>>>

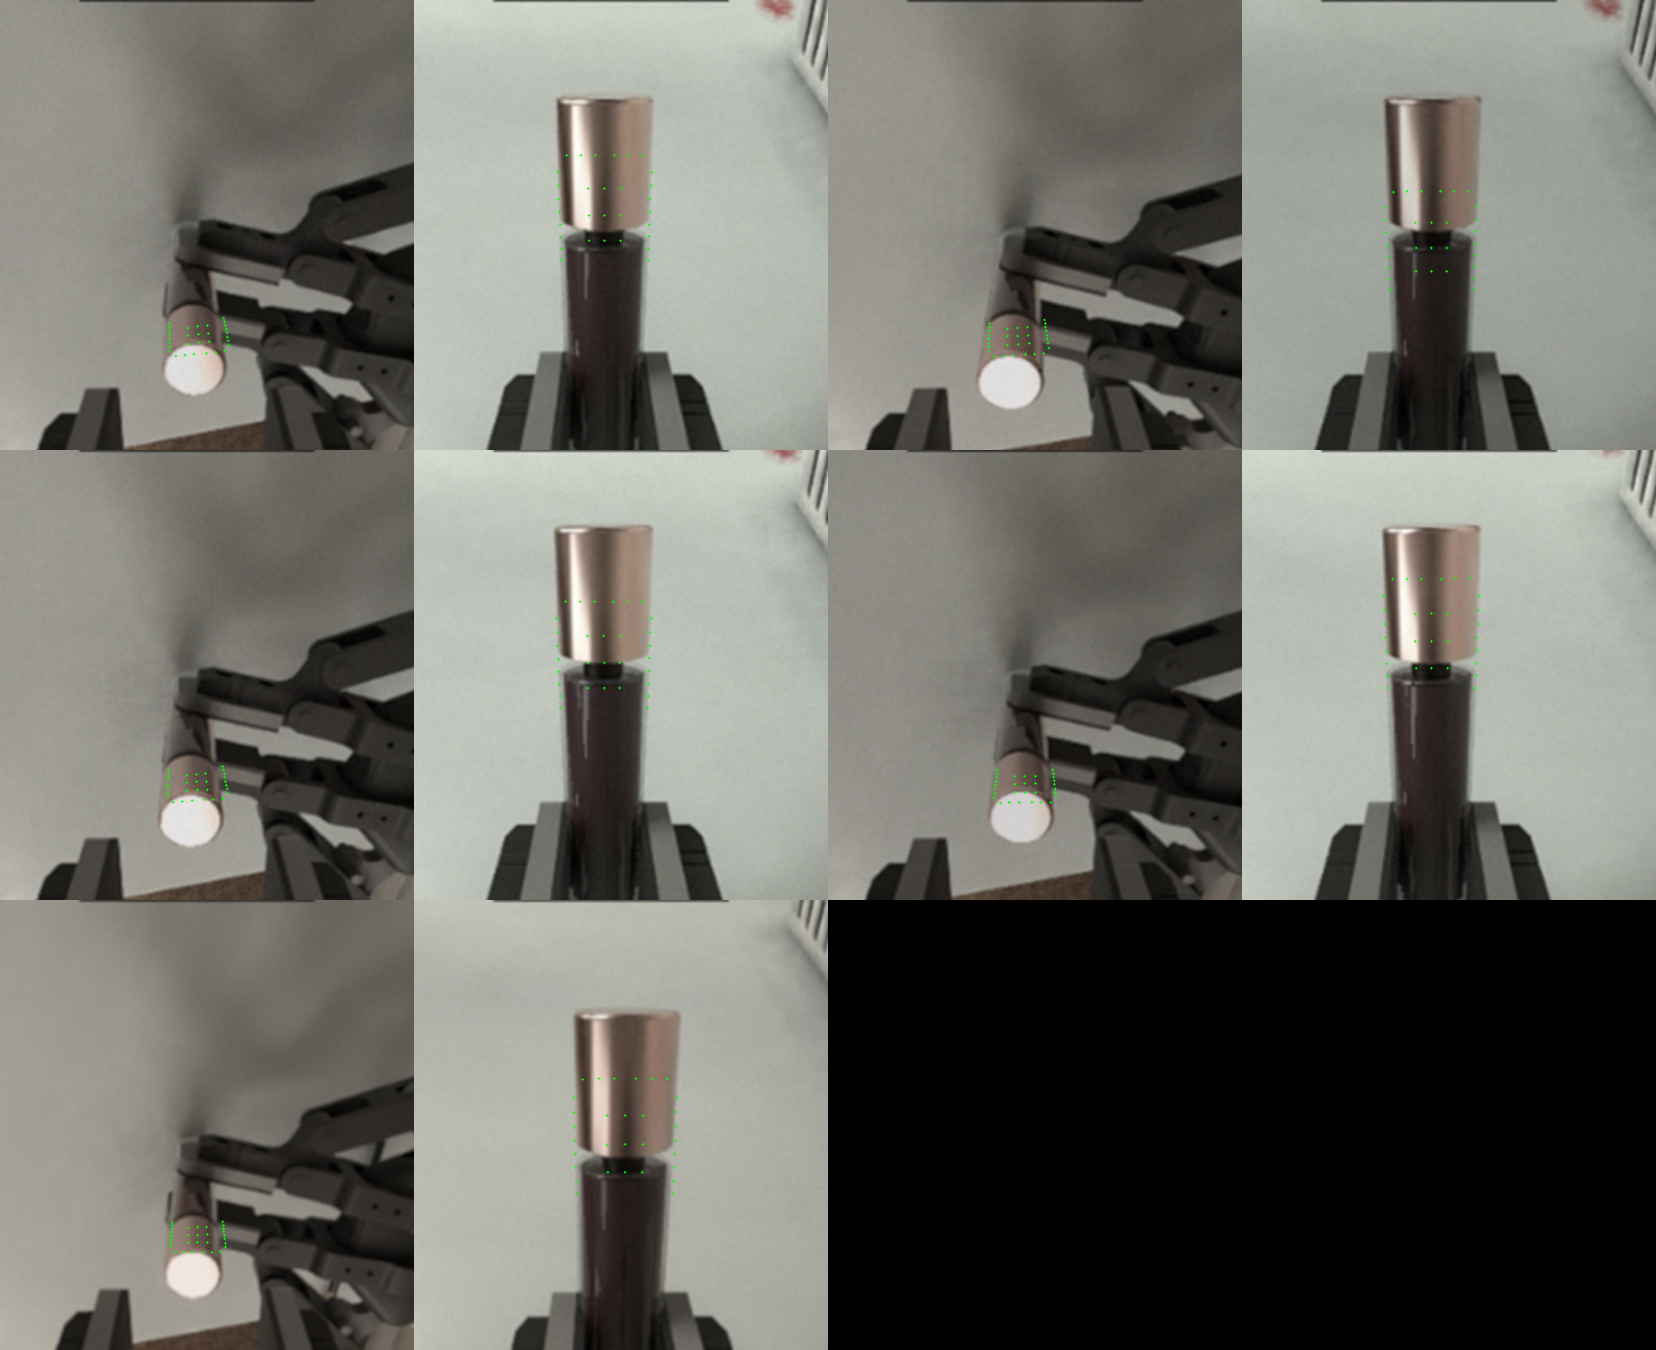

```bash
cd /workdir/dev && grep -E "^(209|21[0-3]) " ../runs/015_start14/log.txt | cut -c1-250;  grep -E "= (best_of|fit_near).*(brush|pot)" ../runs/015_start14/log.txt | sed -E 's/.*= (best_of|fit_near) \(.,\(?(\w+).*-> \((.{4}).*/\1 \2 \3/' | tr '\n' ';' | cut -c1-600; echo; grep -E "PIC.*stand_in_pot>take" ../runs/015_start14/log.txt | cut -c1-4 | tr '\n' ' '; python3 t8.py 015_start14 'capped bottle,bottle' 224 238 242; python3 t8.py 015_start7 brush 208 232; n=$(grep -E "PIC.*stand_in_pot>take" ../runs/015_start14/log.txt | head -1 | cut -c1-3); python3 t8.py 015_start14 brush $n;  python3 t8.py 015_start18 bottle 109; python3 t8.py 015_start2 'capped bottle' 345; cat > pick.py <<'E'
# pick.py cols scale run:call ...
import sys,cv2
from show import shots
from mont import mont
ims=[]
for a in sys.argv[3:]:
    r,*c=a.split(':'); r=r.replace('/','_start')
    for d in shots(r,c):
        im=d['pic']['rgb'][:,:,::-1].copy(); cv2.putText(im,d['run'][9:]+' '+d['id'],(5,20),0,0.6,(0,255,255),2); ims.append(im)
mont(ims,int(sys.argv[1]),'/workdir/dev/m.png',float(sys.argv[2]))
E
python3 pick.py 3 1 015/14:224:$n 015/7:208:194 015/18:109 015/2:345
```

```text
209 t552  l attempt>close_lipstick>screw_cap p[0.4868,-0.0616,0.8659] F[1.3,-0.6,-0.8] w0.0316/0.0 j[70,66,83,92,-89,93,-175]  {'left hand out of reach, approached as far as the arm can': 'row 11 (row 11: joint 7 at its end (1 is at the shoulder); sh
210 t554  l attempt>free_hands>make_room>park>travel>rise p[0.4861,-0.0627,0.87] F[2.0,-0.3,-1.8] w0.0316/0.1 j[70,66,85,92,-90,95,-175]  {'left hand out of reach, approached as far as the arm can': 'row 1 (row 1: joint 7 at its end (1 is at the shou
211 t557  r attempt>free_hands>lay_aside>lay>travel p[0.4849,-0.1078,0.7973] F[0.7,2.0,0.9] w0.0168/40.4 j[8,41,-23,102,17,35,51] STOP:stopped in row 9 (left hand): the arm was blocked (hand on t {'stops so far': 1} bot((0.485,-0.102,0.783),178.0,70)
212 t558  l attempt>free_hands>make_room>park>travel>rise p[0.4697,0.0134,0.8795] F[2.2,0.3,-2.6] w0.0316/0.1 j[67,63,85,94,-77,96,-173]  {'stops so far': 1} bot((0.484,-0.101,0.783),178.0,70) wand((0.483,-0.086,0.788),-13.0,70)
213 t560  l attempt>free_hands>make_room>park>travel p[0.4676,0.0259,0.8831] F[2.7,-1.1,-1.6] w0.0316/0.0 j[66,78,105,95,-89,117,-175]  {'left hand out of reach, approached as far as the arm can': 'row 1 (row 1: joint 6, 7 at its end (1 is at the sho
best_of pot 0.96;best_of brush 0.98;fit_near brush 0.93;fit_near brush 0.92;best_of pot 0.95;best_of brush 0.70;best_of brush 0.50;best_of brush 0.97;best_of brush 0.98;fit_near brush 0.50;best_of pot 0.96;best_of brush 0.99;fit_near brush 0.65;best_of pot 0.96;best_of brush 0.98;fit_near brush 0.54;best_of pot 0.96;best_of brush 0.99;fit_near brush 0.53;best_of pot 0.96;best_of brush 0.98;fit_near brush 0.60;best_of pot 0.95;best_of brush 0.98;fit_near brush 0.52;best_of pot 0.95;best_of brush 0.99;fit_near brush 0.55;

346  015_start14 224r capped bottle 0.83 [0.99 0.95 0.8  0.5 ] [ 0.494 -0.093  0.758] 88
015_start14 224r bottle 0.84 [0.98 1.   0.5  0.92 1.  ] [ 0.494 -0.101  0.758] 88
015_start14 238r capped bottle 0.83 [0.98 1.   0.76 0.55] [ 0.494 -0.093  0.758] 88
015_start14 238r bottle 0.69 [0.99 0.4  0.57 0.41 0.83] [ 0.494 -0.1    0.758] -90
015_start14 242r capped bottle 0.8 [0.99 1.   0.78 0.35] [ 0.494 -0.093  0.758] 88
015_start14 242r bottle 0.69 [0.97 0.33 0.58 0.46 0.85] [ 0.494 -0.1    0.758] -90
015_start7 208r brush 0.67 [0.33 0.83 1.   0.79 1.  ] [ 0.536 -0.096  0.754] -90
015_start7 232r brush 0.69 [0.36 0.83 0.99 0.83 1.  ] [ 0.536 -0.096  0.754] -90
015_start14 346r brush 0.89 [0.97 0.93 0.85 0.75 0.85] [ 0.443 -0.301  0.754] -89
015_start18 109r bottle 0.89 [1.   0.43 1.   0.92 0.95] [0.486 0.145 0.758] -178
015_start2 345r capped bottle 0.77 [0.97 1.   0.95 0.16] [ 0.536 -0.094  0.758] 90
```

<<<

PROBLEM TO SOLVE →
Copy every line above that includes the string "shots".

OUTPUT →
from show import shots
    for d in shots(r,c):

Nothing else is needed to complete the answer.